DAUB Recommendation “Low-Conflict Contract for Underground Construction” Published
The construction of underground infrastructure projects is a complex and lengthy matter. Conflicts between the contracting parties often arise during the planning and especially during the execution phase. These conflicts emerge due to necessary replanning as a result of technical challenges recognized only in late planning phases, changed political specifications, changes in regulations or due to public protests and additional environmental requirements. If no adequate provisions for such unforeseeable developments have been made in the concluded construction contracts, such conflicts usually cause time and economic losses for all parties involved.
Efficient Project Implementation Through Conflict Avoidance
Conflict avoidance, on the other hand, leads to more efficient project implementation, better adherence to schedules, greater planning reliability, cost stability and thus significantly increased satisfaction for everyone – those responsible for schedules and contracts as well as employees.
For that reason, the German Tunnelling Committee (DAUB) has now drawn up a recommendation for the design of low-conflict construction contracts, which has been available for download on the DAUB homepage since April 2020 (www.daub-ita.de). This recommendation is significant because all parties involved in underground construction are represented in DAUB. The 30 members of DAUB are equally elected experts from public authorities and public clients as well as from science, planning and the construction industry. The path to a joint recommendation was correspondingly difficult: for a good 10 years, the working group, which met in different configurations, has been discussing the wording of the recommendation intensively.
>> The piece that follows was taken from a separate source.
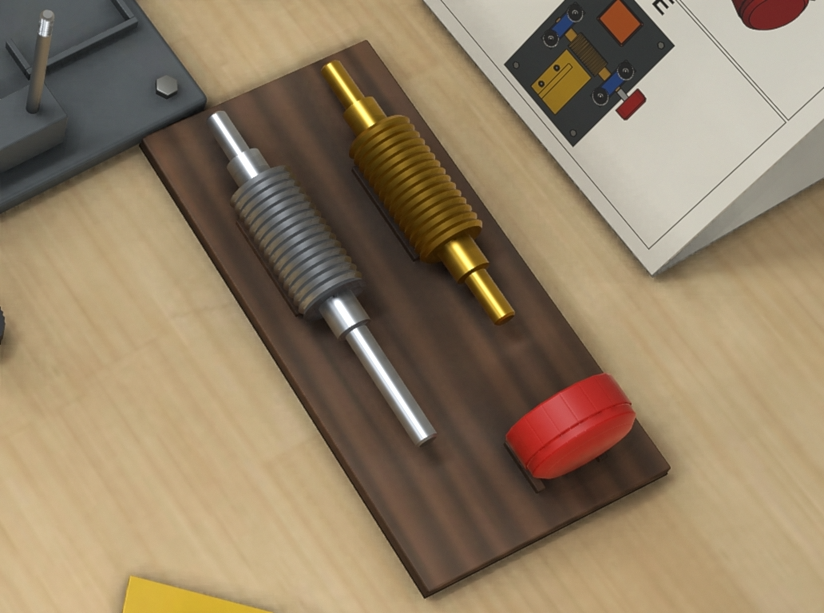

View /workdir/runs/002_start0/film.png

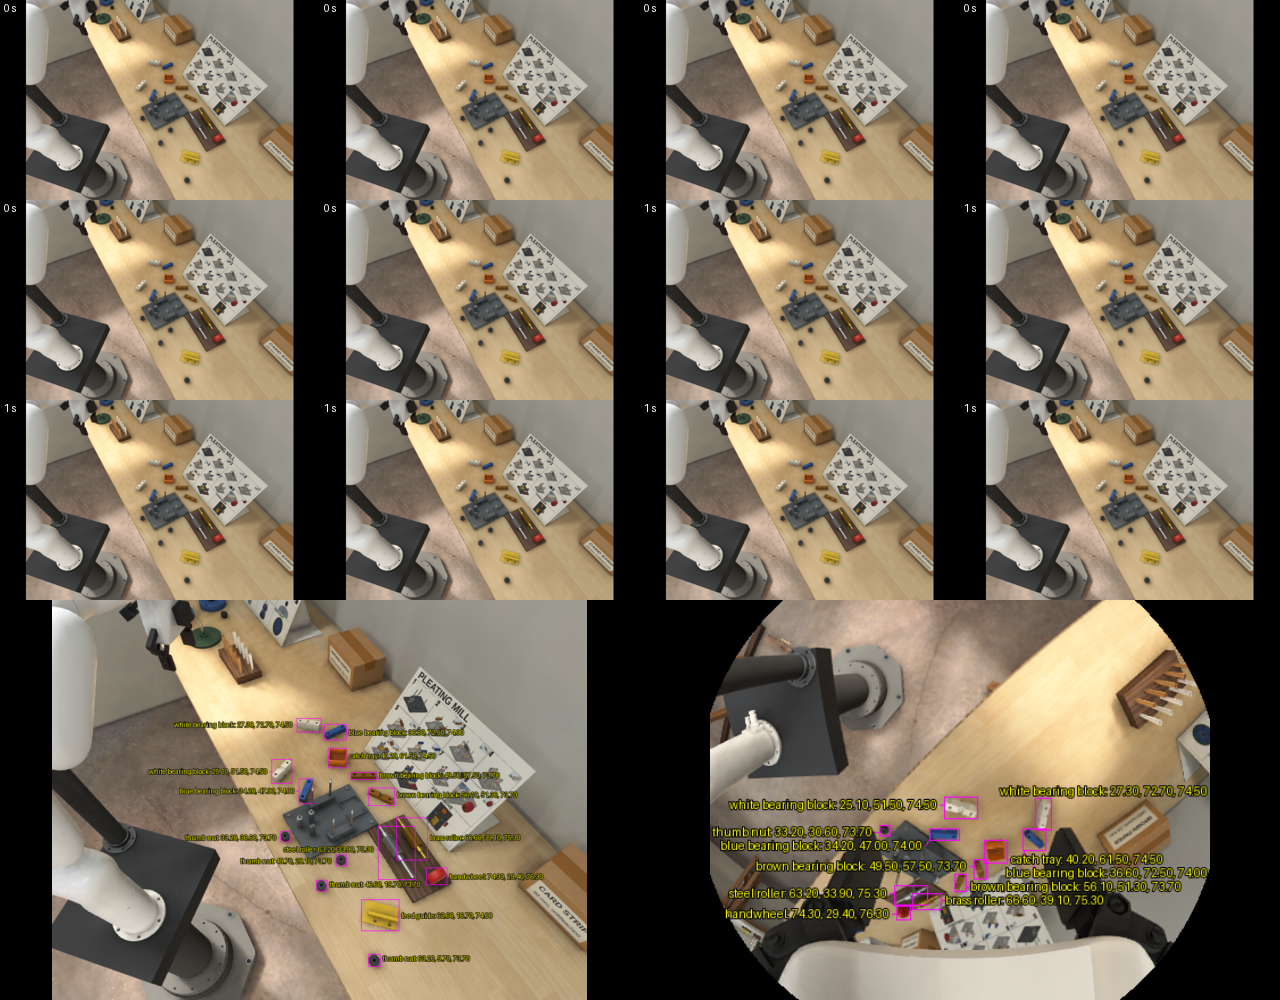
Solutions in Line With the Common Project Objective
The recommendation now available takes into account the interests of all groups and is intended to support the development towards new contractual models and forms of cooperation that has recently become increasingly apparent in construction projects. The DAUB is convinced that in this publication important principles for the creation of a contract with as little conflict as possible have been taken into account in an appropriate way, without, for example, interfering with the sovereign decision-making rights of the clients.
However, the DAUB cannot and should not dictate in which form the recommendation is implemented. It will be decisive for the success of this recommendation that the attitude of the parties involved will develop away from a partisan point of view (client, contractor, service provider) towards conflict solutions based on partnership in the sense of the common project goal. And the basic ideas of this recommendation can also be implemented immediately in ongoing projects.